Sunday, May 23, 2021

We Have Always Lived in the Castle


We Have Always Lived in the Castle. 1962 novel by Shirley Jackson. Last book before her death in 1965. Man, this book is dark and full of triggers. Gaslighting and family violence. Makes for a complex and sometimes unpleasant read of a total masterpiece. 

Gist of the book is that a wealthy Vermont family, devasted by the poisoning deaths of several relatives living on the estate, are more or less complete pariahs in the backwoods town they inhabit. It is to the point that only one of the three people living in the house can get food and things, and she is constantly harassed whenever she does. This is the eighteen-year-old Merricat Blackwood, the novel’s unreliable narrator. She lives with her uncle, Julian, and sister Constance, both of the Grey Gardens persuasion type shut-in.
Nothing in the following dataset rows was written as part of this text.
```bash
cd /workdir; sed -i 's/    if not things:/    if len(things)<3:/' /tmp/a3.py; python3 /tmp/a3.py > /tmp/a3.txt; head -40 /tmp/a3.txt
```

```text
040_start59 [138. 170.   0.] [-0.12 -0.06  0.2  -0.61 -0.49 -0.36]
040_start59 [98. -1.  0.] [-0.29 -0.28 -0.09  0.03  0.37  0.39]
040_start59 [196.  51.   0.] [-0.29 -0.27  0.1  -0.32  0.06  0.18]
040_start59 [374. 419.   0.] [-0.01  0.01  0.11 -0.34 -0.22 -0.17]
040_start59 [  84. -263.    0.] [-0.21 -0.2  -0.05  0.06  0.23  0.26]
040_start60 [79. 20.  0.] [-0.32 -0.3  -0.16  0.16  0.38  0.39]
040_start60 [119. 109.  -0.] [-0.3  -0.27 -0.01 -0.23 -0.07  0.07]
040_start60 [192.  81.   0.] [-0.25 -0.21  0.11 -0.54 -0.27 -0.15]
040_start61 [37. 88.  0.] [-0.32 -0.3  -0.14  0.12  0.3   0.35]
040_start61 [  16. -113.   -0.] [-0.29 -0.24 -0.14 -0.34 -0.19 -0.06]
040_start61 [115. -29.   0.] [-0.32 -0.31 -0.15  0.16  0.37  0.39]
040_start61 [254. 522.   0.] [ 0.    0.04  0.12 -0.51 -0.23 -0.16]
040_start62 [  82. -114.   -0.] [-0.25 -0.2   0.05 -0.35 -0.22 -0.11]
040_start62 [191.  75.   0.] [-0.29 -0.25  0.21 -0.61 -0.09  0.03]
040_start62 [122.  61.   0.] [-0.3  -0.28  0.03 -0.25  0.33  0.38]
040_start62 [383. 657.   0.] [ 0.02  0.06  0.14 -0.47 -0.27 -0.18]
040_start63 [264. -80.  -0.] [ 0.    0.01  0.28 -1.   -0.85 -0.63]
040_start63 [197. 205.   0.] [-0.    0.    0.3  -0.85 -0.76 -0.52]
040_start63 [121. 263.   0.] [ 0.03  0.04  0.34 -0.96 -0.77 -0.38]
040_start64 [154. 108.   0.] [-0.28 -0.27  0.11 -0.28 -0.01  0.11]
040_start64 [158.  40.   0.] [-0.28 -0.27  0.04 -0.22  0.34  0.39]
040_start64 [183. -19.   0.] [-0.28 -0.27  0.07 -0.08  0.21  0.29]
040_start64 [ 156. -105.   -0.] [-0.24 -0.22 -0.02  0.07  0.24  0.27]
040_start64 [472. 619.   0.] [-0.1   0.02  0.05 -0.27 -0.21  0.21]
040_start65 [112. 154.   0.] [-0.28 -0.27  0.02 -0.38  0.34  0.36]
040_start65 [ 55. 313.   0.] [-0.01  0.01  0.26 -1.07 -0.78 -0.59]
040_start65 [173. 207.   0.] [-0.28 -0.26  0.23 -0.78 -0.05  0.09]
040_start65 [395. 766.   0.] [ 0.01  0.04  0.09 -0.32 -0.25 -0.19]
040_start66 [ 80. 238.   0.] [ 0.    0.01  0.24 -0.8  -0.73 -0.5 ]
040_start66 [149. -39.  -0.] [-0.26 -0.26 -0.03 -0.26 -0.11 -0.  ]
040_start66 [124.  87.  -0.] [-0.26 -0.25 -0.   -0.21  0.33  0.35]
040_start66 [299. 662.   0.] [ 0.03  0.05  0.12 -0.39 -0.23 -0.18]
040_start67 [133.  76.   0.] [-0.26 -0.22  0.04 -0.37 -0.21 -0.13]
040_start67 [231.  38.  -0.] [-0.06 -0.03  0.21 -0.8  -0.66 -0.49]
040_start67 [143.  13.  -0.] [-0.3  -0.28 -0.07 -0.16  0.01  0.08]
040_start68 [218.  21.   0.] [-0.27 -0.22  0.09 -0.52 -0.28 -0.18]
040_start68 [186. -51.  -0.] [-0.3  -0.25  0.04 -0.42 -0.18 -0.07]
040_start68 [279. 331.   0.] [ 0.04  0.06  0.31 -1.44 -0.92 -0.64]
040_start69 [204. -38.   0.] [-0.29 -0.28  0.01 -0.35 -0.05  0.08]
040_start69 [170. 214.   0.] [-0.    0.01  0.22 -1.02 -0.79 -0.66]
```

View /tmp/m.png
Things are going fine, I guess, until their relative Charles shows up, sort of woos/takes advantage of Constance, and looks for ways to steal the family fortune. He also maybe encourages the idiot townspeople to be cunty to the Blackwoods. This until, you know, possible poisoners get tired of his shit.
 
I’ve had a long fascination with the “other” and the way dumb fucks treat them in works of fiction and film. This is fucking dripping with that shit and is a significant theme in most of Jackson’s work.
 
Not sure I would have liked this book as much if I’d read it at another time in my life. But I am unfortunately able to identify with the agoraphobia of the main characters. Without giving too much away, it is brutal that, in the end, with the house barely livable, they choose to retreat further inward. With this time of covid coming to an end, with fear still present despite being vaccinated, I get the sentiment.